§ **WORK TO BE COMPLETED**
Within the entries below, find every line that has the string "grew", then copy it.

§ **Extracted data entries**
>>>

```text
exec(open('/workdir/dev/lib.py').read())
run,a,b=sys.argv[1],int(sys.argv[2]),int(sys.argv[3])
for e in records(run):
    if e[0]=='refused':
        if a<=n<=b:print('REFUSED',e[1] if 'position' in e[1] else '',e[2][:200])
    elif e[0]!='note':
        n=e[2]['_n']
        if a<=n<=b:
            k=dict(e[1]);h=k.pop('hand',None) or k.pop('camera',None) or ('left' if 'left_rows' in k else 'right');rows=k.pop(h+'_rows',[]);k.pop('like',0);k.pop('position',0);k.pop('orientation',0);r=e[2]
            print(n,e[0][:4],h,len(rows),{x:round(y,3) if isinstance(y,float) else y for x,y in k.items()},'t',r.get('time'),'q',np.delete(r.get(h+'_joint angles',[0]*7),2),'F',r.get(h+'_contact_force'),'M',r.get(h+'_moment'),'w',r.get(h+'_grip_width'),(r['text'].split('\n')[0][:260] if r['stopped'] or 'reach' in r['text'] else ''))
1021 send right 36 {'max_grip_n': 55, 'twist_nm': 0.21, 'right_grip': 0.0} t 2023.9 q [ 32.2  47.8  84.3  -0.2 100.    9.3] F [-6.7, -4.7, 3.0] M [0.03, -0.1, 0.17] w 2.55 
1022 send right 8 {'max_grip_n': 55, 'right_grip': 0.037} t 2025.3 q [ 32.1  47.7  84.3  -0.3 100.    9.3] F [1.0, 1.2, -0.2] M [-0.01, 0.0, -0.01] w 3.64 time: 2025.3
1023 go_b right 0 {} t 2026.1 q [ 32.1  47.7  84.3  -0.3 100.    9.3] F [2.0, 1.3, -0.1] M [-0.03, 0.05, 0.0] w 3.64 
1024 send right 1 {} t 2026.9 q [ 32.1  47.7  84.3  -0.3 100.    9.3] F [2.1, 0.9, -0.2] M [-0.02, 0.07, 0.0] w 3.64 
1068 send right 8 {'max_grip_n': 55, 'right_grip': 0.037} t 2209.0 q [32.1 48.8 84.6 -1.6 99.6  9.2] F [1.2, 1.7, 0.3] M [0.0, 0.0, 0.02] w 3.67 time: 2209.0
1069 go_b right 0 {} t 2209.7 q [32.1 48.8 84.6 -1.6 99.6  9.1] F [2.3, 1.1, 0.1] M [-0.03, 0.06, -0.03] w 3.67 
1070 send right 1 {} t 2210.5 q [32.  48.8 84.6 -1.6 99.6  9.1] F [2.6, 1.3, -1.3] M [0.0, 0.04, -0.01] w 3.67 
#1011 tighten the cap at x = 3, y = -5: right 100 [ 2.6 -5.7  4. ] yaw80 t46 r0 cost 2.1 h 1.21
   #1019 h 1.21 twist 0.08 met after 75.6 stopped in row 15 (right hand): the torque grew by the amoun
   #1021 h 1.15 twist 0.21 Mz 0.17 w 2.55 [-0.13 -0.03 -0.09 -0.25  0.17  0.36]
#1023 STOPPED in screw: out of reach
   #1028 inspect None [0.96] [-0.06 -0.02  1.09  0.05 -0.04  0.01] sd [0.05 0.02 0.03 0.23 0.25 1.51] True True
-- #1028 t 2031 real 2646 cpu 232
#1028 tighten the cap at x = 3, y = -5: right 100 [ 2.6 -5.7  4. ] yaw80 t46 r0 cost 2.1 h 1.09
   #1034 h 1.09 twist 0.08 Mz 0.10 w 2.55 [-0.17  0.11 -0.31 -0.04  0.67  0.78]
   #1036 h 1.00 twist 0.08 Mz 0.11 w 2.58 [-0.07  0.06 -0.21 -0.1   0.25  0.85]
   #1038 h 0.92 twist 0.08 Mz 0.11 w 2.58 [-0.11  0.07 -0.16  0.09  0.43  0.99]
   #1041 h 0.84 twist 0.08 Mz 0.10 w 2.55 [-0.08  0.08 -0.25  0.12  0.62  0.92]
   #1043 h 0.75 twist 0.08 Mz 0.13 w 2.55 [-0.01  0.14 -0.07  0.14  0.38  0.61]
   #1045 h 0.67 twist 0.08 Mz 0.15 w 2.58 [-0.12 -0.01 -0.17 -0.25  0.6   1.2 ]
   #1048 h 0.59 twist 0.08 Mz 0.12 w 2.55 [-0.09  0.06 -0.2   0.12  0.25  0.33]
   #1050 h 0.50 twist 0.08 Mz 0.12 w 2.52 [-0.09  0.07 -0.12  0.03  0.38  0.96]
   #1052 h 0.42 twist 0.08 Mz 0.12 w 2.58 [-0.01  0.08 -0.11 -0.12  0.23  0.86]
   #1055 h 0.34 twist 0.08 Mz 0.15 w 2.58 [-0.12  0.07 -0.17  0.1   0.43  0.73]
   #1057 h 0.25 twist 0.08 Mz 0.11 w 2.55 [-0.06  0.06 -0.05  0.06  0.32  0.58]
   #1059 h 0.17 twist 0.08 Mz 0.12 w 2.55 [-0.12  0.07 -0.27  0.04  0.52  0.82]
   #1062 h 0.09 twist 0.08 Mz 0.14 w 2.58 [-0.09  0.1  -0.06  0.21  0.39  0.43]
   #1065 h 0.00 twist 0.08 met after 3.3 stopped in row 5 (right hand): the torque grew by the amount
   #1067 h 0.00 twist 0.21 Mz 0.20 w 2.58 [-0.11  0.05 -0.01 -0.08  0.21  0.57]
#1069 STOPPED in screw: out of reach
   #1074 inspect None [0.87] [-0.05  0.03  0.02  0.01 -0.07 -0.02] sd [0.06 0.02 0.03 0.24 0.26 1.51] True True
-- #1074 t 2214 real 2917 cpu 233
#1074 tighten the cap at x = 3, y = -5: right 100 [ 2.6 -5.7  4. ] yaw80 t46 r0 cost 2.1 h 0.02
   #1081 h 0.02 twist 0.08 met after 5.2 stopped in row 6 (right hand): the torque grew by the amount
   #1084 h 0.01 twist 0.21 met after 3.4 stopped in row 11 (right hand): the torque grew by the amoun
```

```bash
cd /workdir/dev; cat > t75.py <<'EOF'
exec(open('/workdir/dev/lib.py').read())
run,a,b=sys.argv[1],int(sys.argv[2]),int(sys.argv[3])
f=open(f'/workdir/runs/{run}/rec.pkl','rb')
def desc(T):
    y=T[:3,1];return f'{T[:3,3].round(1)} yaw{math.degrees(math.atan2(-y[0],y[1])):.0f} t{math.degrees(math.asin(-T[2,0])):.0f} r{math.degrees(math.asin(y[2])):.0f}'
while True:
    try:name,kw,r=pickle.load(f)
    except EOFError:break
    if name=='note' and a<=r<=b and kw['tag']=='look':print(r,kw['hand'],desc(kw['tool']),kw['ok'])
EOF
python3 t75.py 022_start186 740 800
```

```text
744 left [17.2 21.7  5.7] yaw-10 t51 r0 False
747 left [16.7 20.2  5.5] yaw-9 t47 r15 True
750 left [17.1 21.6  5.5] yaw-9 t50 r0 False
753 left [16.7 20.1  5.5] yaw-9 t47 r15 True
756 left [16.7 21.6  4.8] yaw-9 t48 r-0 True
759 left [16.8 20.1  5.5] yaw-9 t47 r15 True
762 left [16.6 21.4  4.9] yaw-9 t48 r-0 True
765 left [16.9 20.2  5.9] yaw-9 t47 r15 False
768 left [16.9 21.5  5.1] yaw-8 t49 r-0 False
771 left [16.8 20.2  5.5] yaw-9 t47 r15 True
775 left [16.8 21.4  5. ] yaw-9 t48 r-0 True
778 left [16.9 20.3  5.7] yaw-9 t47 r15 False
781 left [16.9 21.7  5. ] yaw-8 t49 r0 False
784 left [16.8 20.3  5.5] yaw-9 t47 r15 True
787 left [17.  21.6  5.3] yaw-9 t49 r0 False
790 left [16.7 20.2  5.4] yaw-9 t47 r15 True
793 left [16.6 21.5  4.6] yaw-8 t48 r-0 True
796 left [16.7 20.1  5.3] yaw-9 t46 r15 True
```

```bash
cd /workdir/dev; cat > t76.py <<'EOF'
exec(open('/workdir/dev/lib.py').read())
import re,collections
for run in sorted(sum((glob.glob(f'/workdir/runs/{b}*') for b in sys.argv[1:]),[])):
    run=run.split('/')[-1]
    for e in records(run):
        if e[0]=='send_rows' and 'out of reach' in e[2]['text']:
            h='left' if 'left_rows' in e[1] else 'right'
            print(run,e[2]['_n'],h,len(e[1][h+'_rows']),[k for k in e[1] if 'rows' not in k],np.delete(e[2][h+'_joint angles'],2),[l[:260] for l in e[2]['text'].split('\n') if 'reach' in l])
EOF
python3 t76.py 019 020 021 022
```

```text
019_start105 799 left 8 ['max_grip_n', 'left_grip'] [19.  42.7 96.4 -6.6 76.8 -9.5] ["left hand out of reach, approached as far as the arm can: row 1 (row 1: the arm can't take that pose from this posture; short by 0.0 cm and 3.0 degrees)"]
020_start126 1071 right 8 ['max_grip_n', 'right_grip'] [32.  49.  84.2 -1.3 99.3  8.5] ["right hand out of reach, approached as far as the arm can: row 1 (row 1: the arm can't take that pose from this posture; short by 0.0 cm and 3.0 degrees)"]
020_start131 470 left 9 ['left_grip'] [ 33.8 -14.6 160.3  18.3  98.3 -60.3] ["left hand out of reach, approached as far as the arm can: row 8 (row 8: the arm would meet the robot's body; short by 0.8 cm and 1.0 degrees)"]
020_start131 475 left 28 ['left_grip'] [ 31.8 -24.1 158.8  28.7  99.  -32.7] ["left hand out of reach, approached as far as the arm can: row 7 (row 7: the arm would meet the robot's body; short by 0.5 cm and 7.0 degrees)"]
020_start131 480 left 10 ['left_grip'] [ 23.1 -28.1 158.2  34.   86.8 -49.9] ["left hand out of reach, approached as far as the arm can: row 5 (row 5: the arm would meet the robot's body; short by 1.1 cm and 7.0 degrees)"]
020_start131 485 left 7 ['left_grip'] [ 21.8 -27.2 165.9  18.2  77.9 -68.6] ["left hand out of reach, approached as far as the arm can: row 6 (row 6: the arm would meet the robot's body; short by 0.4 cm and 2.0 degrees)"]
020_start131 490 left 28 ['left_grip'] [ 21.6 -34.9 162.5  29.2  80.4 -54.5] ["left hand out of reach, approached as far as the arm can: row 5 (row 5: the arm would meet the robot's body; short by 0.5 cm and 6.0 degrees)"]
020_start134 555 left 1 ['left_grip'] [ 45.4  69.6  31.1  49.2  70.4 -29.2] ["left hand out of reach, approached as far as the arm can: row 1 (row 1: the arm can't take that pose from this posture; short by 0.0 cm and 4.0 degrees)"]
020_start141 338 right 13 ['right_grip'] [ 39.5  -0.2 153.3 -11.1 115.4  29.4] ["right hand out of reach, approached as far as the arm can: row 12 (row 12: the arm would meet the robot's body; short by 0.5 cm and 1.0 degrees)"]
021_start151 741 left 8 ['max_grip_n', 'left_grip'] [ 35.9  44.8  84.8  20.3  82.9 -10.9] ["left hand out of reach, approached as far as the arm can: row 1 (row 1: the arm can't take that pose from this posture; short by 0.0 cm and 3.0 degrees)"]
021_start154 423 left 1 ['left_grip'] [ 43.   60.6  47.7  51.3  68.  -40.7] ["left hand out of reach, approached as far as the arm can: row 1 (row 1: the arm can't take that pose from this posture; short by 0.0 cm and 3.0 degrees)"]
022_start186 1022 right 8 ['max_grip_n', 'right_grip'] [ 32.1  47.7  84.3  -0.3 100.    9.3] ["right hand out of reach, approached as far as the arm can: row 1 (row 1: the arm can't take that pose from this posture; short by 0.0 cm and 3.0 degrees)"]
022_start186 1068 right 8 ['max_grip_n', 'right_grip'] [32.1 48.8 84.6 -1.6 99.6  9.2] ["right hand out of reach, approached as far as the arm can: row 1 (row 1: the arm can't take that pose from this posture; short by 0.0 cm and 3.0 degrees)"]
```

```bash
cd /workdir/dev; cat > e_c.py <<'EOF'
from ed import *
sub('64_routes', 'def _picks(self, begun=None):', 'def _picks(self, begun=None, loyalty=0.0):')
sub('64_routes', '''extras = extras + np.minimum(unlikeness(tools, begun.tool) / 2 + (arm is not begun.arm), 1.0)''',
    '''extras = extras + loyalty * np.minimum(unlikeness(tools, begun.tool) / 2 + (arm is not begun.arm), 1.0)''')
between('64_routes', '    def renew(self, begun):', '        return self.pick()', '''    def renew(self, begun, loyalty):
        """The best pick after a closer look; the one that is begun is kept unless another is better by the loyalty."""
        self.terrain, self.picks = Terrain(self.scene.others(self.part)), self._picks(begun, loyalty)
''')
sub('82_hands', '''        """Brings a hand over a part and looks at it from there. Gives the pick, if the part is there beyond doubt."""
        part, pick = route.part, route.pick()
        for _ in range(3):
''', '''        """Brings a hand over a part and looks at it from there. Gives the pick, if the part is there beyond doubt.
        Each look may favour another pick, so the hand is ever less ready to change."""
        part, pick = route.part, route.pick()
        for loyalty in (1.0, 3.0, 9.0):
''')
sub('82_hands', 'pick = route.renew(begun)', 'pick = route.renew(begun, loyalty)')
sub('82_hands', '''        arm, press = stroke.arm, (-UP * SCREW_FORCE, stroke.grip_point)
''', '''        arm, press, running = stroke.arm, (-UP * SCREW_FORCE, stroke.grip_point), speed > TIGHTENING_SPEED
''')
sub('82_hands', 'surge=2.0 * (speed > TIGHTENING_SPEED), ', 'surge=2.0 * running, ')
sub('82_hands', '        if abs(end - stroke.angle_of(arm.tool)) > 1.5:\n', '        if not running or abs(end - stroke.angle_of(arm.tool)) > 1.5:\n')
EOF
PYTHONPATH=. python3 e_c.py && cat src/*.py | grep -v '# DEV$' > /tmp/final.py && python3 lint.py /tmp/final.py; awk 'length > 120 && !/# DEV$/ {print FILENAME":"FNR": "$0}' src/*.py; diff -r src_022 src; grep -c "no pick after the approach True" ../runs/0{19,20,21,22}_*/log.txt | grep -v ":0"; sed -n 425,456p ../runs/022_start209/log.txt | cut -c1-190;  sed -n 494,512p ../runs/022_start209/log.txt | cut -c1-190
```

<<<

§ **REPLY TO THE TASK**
   #1019 h 1.21 twist 0.08 met after 75.6 stopped in row 15 (right hand): the torque grew by the amoun
   #1065 h 0.00 twist 0.08 met after 3.3 stopped in row 5 (right hand): the torque grew by the amount
   #1081 h 0.02 twist 0.08 met after 5.2 stopped in row 6 (right hand): the torque grew by the amount
   #1084 h 0.01 twist 0.21 met after 3.4 stopped in row 11 (right hand): the torque grew by the amoun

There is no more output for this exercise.